Any help would be greatly appreciated.

 

[lanedance]

am i missing something, or what is that theta in the 2nd last formula?

I think you're probably on the right track, parseval's coupled with the eveness of the function should do it

 

[Airsteve0]

that theta is just my prof's way of writing a Heaviside step function

 

[lanedance]

i thought so, but bit confusing with the notation, probably confused other responder stoo... however that should simplify the integral

starting with parseval's and symmetry (even), you have:
[tex] 2\int_0^{\infty}J_0(x)dx = \int_{-\infty}^{\infty}J_0(x)dx = \int_{-\infty}^{\infty}J_0(x)dx
= \int_{-\infty}^{\infty}\tilde{J}_0(k)dk = \int_{-\infty}^{\infty}dk\theta(1-|k|)\frac{2}{\sqrt{1-k^2}}[/tex]

now for a given k, where is the heaviside function 0?

 

[202250]

i thought so, but bit confusing with the notation, probably confused other responder stoo... however that should simplify the integral

starting with parseval's and symmetry (even), you have:
[tex] 2\int_0^{\infty}J_0(x)dx = \int_{-\infty}^{\infty}J_0(x)dx = \int_{-\infty}^{\infty}J_0(x)dx
= \int_{-\infty}^{\infty}\tilde{J}_0(k)dk = \int_{-\infty}^{\infty}dk\theta(1-|k|)\frac{2}{\sqrt{1-k^2}}[/tex]

now for a given k, where is the heaviside function 0?
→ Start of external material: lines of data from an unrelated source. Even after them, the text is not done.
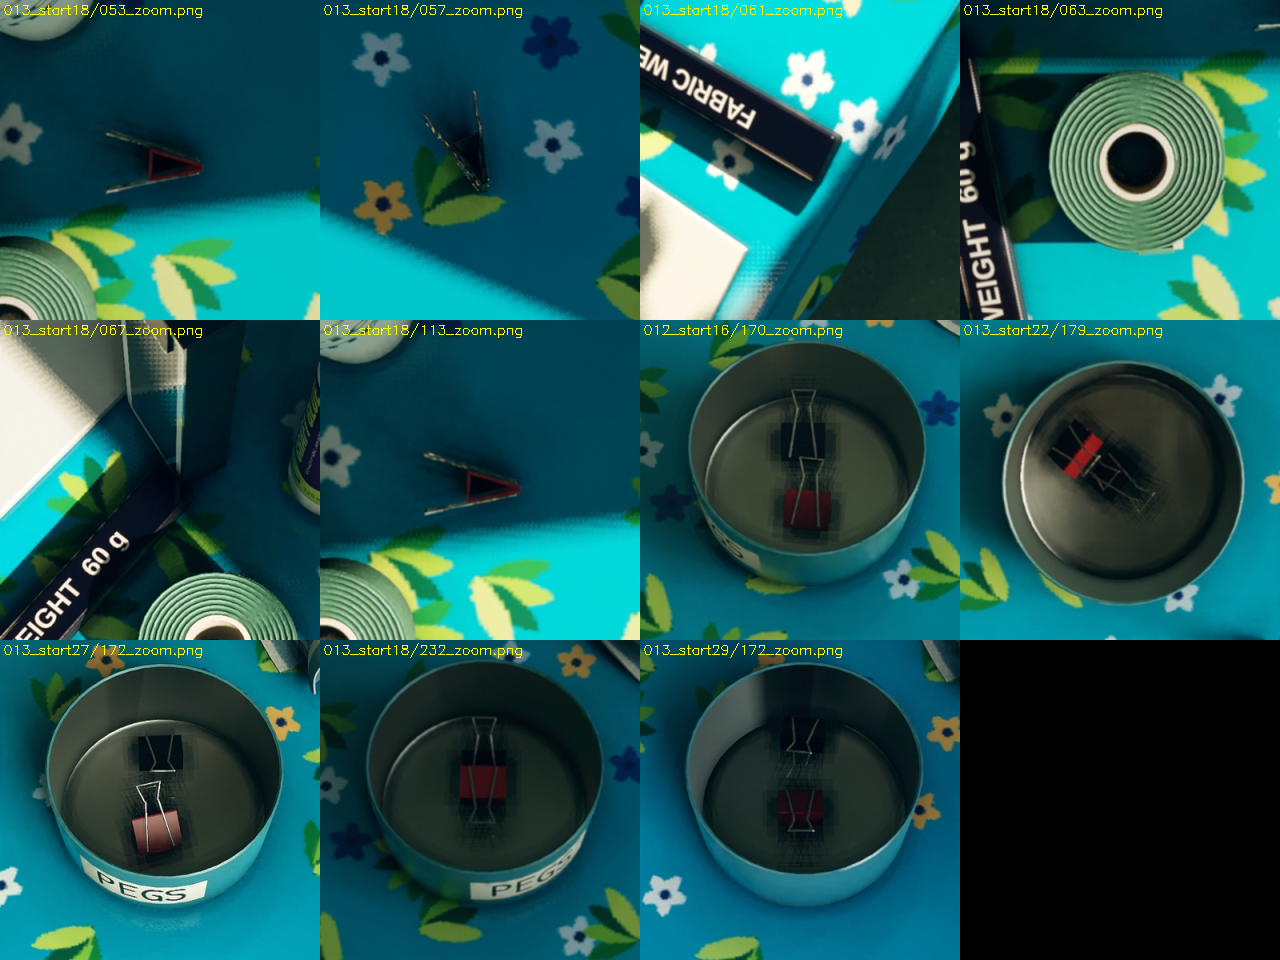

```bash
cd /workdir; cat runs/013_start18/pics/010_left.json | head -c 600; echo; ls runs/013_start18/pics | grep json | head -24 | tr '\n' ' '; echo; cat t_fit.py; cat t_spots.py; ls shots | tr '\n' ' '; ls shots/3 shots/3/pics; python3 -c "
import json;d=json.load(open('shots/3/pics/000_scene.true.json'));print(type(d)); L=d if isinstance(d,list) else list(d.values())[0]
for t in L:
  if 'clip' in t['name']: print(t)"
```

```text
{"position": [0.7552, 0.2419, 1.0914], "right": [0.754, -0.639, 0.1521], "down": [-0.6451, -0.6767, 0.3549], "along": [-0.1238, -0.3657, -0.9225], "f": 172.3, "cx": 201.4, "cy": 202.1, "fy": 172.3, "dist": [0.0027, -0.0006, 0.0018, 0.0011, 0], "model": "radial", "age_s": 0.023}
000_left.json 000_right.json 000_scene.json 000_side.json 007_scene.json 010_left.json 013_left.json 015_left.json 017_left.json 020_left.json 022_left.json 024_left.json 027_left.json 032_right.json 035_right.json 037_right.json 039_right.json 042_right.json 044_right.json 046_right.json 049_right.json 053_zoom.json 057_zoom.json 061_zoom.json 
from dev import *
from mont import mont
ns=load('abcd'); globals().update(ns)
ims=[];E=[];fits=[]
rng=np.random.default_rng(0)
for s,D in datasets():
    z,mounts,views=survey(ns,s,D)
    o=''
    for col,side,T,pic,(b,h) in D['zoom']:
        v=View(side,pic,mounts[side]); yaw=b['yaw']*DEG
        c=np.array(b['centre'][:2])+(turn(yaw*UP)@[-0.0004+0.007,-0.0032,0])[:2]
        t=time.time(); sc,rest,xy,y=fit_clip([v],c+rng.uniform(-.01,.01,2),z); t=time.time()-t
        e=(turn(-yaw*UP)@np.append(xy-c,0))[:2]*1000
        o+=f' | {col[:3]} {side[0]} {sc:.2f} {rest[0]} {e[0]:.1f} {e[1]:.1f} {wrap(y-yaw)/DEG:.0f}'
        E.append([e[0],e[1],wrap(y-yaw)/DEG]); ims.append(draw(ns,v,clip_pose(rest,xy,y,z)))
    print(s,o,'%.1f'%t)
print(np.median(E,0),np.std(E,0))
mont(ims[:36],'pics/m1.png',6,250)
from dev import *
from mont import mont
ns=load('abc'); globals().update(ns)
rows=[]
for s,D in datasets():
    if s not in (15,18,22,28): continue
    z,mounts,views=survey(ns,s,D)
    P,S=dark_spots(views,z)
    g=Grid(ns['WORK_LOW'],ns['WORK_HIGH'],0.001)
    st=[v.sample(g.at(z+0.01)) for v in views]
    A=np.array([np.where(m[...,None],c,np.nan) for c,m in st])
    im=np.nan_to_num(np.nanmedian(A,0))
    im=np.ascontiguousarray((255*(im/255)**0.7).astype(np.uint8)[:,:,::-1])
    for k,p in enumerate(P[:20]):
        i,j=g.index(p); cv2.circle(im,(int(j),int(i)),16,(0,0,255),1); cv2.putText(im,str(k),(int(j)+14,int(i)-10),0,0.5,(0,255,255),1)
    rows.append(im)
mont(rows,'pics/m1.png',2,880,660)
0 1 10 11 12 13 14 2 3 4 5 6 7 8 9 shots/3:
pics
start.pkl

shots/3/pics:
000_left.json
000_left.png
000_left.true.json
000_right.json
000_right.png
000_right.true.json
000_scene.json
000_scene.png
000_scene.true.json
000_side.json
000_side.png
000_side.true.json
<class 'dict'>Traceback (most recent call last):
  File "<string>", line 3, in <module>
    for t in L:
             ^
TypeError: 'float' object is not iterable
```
Doesn't Parseval's relation relate to the Modulus Squared of the function and its Fourier transform?

 

[lanedance]

good point, and sorry for the silly mistake, was running out the door to meet the missus, now as an idea that needs work... starting with what you want to evaluate
[tex] \int_0^{\infty}dx J_0(x) = \int_0^{\infty}dx \int_0^{\infty}dk e^{-ikx} \tilde{J}_0(k) [/tex]

now assuming we can change the order of integration...
[tex] = \int_0^{\infty}dk \int_0^{\infty}dx e^{-ikx} \tilde{J}_0(k)[/tex]

which gives
[tex] = \int_0^{\infty}dk ( e^{-ikx} \tilde{J}_0(k) )|_0^{\infty}[/tex]

the
[tex] = \int_0^{\infty}dk \tilde{J}_0(k)[/tex]

so it's worth seeing what that integrates to and whether the order change is valid...

 

[202250]

good point, and sorry for the silly mistake, was running out the door to meet the missus, now as an idea that needs work... starting what you want to evaluate, is the following
[tex] \int_0^{\infty}dx J_0(x) = \int_0^{\infty}dx \int_0^{\infty}dk e^{-ikx} \tilde{J}_0(k) [/tex]

now assuming we can change the order of integration...
[tex] = \int_0^{\infty}dk \int_0^{\infty}dx e^{-ikx} \tilde{J}_0(k)[/tex]

which gives
[tex] = \int_0^{\infty}dk ( e^{-ikx} \tilde{J}_0(k) )|_0^{\infty}[/tex]

the
[tex] = \int_0^{\infty}dk \tilde{J}_0(k)[/tex]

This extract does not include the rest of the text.